Fourth, as if we haven’t already invested more than enough of our blood and treasure in our efforts to fundamentally transform the Middle East into a Western-friendly oasis of Democracy, Bachmann has advocated imposing sanctions against Iran while clarifying her openness to the possibility of using nuclear weaponry against it in the event that its government acquire a nuclear weapon for itself.

Foreign Aid to Israel

There is one final consideration that substantiates the thesis that Bachmann is as beholden to an ideology of Big Government vis-à-vis foreign policy as anyone else: Bachmann has unabashedly proclaimed her support for foreign aid for Israel.  Even the most impassioned of defenders of Israel — like Alan Keyes — have long observed that materially speaking, America has nothing to gain from Israel.  Rather, the relationship between the two countries is essentially moral — that is to say, ideological.  Now, it is one thing to recognize Israel as an ally; it is quite another matter, however, to insist that the federal government of the United States confiscate the legitimately acquired resources of its citizens in order to subsidize the Israeli government. 

Yet it is upon exactly this that Michele Bachmann insists.

Domestic Policy

EPA

Domestically speaking, Bachmann’s predilection for Big Government in foreign policy is not utterly devoid of a counterpart. 

For instance, while she is, to her credit, adamant about trimming down the Environmental Protection Agency, she has never argued for eliminating the agency altogether.  Bachmann says that by the time she is done with the EPA, it will be limited to the task of “conservation” only. 

That is, it will still exist.

Marriage

As for marriage, again, it redounds to Bachmann’s credit that she is as devoted to preserving the integrity of the institution of marriage as she is. However, from the standpoint of liberty, the creation of a constitutional amendment explicitly defining marriage as a monogamous, heterosexual activity is, at the very least, a problematic course of action. Such an amendment would usurp the right of the individual states to negotiate marital arrangements while consolidating that much more federal power.

The “War on Drugs”

Bachmann is a warrior all right. In addition to our overseas adventures, she is as well committed to fighting “the War on Drugs” here at home. From the vantage point of the lover of liberty, the task of reconciling, on the one hand, individual liberty and, on the other, the federal government’s criminalization of harmful substances is no mean feat. 

The reasons for this should be obvious.

First of all, there isn’t a single substance or activity that isn’t potentially harmful, and an equal number of such things that are potentially good. Once the government proceeds to dictate to American men and women — supposedly self-governing citizens — what they must and must not do, liberty is compromised.

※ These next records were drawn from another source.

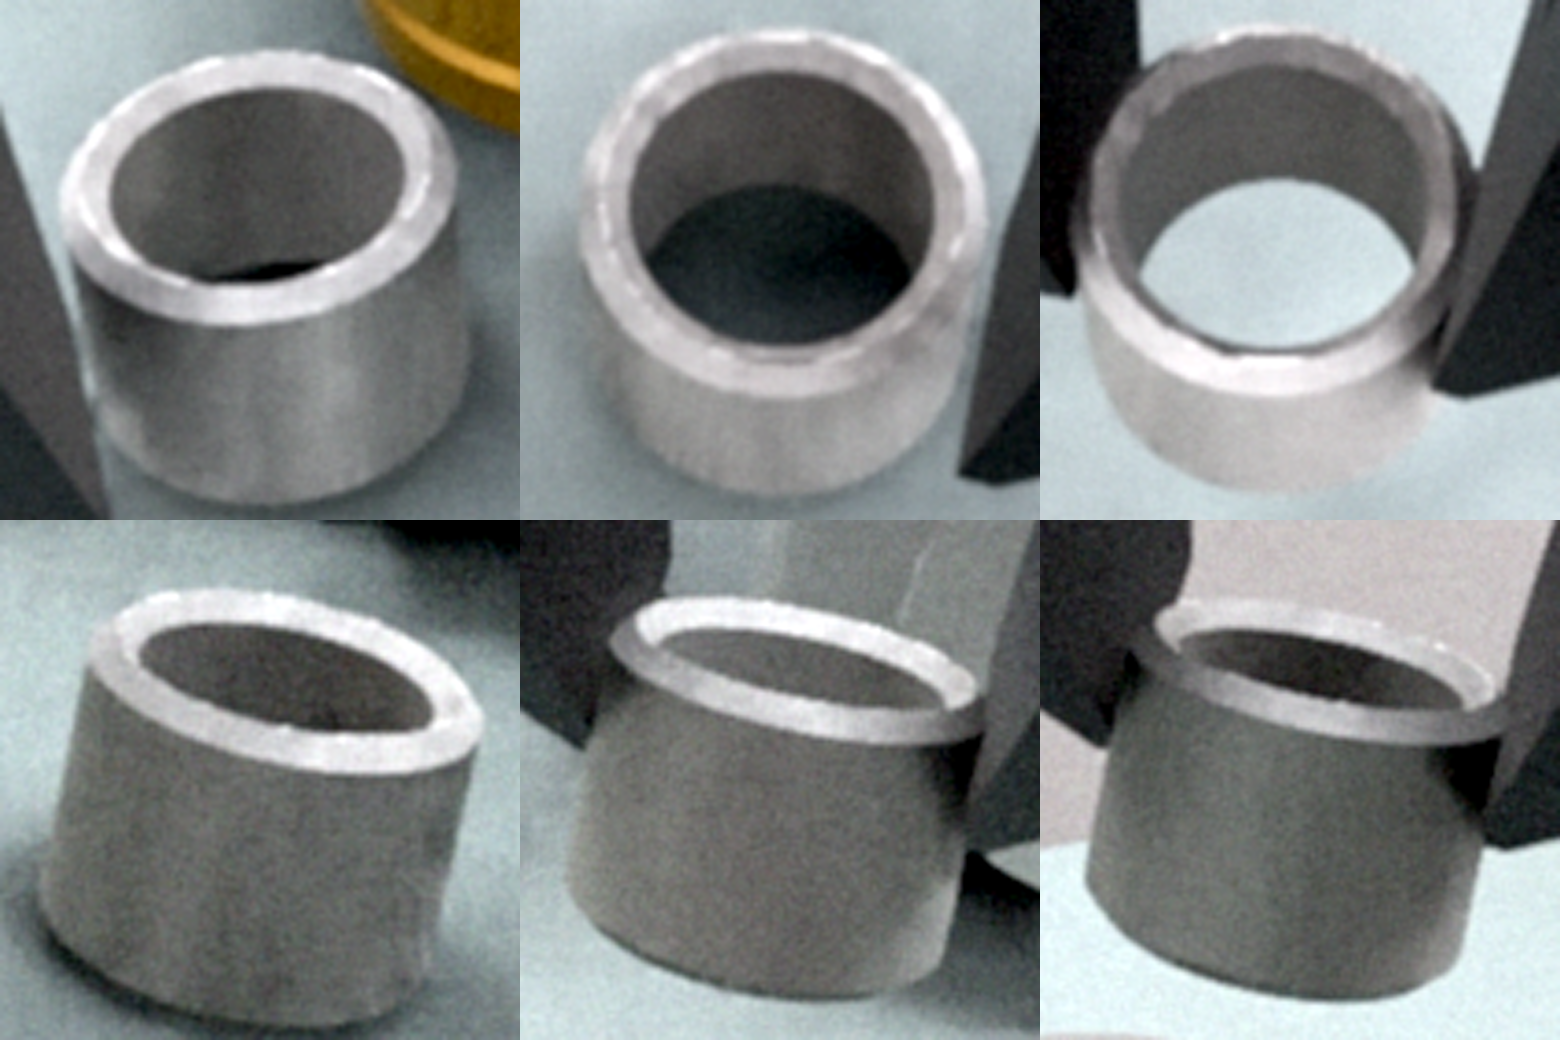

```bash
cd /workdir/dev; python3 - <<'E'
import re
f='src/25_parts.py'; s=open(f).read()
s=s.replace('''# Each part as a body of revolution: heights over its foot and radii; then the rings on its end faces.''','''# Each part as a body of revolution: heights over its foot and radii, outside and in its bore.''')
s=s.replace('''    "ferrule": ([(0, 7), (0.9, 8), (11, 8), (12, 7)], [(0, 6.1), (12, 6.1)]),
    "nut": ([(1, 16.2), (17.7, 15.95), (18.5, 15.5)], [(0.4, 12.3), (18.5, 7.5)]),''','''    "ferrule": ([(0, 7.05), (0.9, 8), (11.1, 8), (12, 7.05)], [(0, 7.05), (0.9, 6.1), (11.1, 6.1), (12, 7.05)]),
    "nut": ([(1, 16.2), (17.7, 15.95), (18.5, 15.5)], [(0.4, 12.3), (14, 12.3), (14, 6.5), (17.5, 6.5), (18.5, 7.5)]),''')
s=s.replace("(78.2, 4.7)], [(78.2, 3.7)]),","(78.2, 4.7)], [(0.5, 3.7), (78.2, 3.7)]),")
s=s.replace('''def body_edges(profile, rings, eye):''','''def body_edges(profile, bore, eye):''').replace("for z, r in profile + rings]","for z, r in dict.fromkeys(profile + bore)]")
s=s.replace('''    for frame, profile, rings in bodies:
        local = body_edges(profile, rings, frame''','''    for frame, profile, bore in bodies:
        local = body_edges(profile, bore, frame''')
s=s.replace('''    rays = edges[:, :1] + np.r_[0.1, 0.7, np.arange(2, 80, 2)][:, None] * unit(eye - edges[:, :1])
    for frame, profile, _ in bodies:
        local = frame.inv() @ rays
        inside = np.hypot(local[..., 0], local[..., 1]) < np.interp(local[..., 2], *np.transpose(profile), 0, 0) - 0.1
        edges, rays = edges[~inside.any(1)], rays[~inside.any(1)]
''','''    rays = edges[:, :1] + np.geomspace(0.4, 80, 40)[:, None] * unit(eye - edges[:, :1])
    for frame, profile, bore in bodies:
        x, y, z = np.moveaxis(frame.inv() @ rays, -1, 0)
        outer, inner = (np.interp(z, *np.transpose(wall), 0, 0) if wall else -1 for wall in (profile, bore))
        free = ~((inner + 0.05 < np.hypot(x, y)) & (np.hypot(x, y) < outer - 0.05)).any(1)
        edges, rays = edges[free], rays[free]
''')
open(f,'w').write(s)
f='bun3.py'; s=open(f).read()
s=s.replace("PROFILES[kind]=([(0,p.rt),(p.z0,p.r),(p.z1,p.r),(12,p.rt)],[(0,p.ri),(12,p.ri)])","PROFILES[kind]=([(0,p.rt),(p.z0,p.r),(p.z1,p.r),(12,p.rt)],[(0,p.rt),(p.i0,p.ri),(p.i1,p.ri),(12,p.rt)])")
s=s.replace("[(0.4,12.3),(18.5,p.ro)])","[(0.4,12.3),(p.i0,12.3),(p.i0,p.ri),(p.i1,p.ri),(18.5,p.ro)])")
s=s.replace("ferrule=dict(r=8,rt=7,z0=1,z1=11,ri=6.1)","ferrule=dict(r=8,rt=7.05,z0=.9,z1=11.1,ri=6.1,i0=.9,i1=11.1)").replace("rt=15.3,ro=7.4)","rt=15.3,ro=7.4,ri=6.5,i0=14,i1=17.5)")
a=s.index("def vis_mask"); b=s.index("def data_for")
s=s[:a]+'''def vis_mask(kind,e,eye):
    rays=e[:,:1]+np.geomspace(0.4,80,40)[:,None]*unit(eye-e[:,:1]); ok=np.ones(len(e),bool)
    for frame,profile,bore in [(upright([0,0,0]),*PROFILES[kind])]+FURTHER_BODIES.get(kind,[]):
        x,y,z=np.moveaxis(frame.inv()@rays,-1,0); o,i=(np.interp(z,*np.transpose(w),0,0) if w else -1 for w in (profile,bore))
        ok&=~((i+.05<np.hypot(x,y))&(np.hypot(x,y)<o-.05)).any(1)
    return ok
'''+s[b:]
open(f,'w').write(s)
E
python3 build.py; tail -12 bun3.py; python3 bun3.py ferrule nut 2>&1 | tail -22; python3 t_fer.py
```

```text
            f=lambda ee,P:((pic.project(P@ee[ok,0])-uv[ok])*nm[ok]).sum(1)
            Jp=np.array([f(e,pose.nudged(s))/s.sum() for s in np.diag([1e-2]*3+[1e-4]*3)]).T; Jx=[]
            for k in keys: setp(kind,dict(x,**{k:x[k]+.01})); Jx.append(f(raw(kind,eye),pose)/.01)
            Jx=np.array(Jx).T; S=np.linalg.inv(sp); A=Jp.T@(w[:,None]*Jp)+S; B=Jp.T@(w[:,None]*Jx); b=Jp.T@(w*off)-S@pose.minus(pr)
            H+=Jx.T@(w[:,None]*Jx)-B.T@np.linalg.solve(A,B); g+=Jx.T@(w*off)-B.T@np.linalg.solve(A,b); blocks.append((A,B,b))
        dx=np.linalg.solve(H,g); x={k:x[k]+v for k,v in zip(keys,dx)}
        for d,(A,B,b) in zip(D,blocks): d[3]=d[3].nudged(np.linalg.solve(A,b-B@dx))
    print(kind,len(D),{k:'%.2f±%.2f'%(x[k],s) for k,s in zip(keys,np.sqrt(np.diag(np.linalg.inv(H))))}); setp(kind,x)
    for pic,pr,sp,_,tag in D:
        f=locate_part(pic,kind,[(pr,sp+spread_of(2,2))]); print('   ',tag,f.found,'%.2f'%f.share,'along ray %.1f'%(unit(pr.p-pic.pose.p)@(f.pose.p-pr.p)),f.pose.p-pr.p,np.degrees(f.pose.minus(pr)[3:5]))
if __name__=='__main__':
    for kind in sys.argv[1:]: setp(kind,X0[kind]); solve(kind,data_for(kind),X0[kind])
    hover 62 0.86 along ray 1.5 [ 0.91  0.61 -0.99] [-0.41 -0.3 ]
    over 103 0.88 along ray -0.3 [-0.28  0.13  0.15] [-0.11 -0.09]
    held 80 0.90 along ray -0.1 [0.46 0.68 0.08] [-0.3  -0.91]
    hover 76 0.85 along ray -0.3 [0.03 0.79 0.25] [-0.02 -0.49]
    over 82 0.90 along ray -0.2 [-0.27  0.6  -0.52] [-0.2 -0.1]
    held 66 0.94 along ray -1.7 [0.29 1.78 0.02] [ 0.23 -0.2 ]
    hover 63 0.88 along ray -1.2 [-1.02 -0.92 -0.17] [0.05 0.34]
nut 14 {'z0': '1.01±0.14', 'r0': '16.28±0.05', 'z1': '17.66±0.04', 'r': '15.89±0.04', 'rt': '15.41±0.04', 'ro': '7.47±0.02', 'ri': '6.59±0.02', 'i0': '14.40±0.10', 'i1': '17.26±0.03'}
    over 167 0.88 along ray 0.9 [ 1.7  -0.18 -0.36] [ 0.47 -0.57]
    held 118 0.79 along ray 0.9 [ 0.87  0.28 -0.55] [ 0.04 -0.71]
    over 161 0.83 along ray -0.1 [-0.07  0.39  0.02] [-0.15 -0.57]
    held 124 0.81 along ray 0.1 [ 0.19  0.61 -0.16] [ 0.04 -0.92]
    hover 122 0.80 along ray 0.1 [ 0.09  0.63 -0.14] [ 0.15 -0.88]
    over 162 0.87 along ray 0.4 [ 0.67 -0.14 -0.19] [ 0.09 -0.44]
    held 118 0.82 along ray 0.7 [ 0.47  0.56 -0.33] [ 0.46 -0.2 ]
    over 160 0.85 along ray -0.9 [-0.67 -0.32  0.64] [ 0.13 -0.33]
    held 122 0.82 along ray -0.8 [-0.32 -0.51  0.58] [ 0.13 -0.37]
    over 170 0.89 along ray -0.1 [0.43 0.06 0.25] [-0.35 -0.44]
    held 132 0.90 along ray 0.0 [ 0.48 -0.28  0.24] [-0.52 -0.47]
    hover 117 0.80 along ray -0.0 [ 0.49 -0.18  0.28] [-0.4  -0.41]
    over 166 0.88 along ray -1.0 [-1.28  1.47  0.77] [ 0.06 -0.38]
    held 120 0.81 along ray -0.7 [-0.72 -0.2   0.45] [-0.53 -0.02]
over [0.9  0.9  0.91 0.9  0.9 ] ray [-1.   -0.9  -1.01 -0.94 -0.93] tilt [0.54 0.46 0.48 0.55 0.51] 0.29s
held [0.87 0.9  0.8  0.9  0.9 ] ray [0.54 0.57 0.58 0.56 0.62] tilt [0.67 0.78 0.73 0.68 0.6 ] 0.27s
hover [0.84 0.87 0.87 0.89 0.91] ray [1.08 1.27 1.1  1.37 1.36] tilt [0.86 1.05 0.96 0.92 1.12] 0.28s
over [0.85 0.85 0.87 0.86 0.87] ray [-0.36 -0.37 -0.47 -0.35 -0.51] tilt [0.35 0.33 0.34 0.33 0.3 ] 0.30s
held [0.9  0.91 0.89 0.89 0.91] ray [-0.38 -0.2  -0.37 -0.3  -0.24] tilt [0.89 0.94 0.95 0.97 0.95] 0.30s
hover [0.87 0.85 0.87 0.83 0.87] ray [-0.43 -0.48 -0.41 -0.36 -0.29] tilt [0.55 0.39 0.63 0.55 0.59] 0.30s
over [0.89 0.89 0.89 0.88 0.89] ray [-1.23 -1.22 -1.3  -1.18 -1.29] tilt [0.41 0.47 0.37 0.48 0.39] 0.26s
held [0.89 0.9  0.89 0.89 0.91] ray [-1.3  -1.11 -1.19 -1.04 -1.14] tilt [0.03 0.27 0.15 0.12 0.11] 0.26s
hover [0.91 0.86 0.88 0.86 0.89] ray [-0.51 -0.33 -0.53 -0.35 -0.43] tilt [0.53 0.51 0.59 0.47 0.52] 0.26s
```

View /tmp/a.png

Whether the government forbids one potentially deleterious substance or a countless number of such substances, liberty is diminished.

Second, precisely because there is all manner of practices that citizens should and should not engage in, once the government seeks to determine what citizens must do with respect to any one of them, in principle, it can do the same with all of them. 

Third, sensibilities vary considerably among our country’s 50 states.  It is bad enough that any government should seek to criminalize the use of a substance; it is cause for no slight measure of alarm when the federal government should seek to do so.

Fourth, not only has the federal government criminalized recreational drug use. It has done so in the absence of a constitutional amendment. Ron Paul has raised this point on more than one occasion. Whereas the federal government’s prohibition of drugs is as foolish and inimical to liberty as was its prohibition of alcohol, at least the latter was achieved by way of an amendment to the Constitution. The former, like so many of the “wars” our government has been waging over the last sixty years, is “undeclared,” so to speak.

Conclusion

This analysis of Michele Bachmann is not intended to be exhaustive. Although she is preferable to most of her rivals in the GOP presidential primary race, Congresswoman Bachmann’s relationship to liberty remains confused.